How do you find the slope and intercept to graph $2x - y = 1$?

Answer 1

Hint : In order to find the slope and intercept to graph the line $2x - y = 1$, we will convert the given line into the slope- intercept form i.e., $y = mx + b$. Then, we will compare both to determine the value of $m$ which is the slope and value of $b$ which is the $y$- intercept. Then, we know the $y$- intercept is the point where the line intersects the $y$-axis. And also, Slope is the ‘steepness’ of the line, also commonly known as rise over run i.e., $\dfrac{{rise}}{{run}}$. By using these we will determine the two points of the line and finally plot these graphically.
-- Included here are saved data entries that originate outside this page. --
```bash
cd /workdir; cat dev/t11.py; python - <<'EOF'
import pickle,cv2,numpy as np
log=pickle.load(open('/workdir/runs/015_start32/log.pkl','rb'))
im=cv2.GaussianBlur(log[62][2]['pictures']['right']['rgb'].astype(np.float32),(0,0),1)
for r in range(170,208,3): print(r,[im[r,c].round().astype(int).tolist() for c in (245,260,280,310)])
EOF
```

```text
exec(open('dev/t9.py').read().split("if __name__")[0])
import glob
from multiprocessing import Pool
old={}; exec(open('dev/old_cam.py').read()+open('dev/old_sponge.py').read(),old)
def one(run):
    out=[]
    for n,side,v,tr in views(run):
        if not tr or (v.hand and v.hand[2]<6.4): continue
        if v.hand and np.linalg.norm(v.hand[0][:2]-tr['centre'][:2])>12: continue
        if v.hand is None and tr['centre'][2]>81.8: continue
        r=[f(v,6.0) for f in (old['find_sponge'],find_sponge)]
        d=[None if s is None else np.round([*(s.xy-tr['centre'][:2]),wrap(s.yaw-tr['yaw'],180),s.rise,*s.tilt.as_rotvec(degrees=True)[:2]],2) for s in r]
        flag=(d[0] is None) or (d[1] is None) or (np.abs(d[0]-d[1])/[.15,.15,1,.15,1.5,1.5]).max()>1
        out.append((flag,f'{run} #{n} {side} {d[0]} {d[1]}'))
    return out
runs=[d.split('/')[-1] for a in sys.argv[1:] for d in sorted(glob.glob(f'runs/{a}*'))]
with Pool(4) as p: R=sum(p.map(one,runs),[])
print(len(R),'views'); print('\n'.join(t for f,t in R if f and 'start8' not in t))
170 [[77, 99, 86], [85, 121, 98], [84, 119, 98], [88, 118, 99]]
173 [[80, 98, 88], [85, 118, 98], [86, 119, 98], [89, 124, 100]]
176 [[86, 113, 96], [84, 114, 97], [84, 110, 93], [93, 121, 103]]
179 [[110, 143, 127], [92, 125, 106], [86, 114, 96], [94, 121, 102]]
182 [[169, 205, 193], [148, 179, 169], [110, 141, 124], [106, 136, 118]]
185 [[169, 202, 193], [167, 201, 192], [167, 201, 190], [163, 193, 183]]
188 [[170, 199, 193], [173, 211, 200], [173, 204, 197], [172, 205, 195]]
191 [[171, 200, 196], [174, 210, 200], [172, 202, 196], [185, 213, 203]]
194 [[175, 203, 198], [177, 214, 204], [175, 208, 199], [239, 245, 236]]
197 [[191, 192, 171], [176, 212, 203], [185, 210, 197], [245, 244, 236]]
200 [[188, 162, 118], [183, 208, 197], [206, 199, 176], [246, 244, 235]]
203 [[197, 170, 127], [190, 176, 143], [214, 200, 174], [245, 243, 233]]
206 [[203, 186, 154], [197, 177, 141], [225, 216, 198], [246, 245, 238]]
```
Complete step-by-step answer :
Here, we will graph $2x - y = 1$.
Now, we will write the equation in the slope- intercept form i.e., $y = mx + b$ $\to \left( 1 \right)$
Where the $m$ is the slope
$b$ is the $y$- intercept
Then, we have $- y = - 2x + 1$
$- y = - \left( {2x - 1} \right)$
$y = 2x - 1$ $\to \left( 2 \right)$
By comparing equation $\left( 1 \right)$ and $\left( 2 \right)$, we have
$m = 2$ i.e., the slope of the equation
$b = - 1$ i.e., the $y$- intercept
The $y$- intercept is the point where the line intersects the $y$-axis.
Therefore, the point is $\left( {0, - 1} \right)$.
Slope is the ‘steepness’ of the line, also commonly known as rise over run i.e., $\dfrac{{rise}}{{run}}$. Here, $m = 2$ therefore, we can say that the graph “rise” $2$ point upwards and “runs” $1$ points to the right from the $y$- intercept.
Now, we know the slope and the $y$- intercept, thus we also know that $\left( {0 + 1, - 1 + 2} \right) = \left( {1,1} \right)$ which will also be on the line.
Now, we know two points of the equation i.e., $\left( {0, - 1} \right)$ and $\left( {1,1} \right)$.
Let us plot these points graphically,

Note : Equation of straight line is usually written in the slope-intercept form. When we are given an equation in slope- intercept form, we can use the $y$- intercept as the point, then out the slope from there. When an equation of a line is not given in slope-intercept form, our first step will be to solve the equation for $y$. Sometimes the slope intercept form will be called as $y$-form.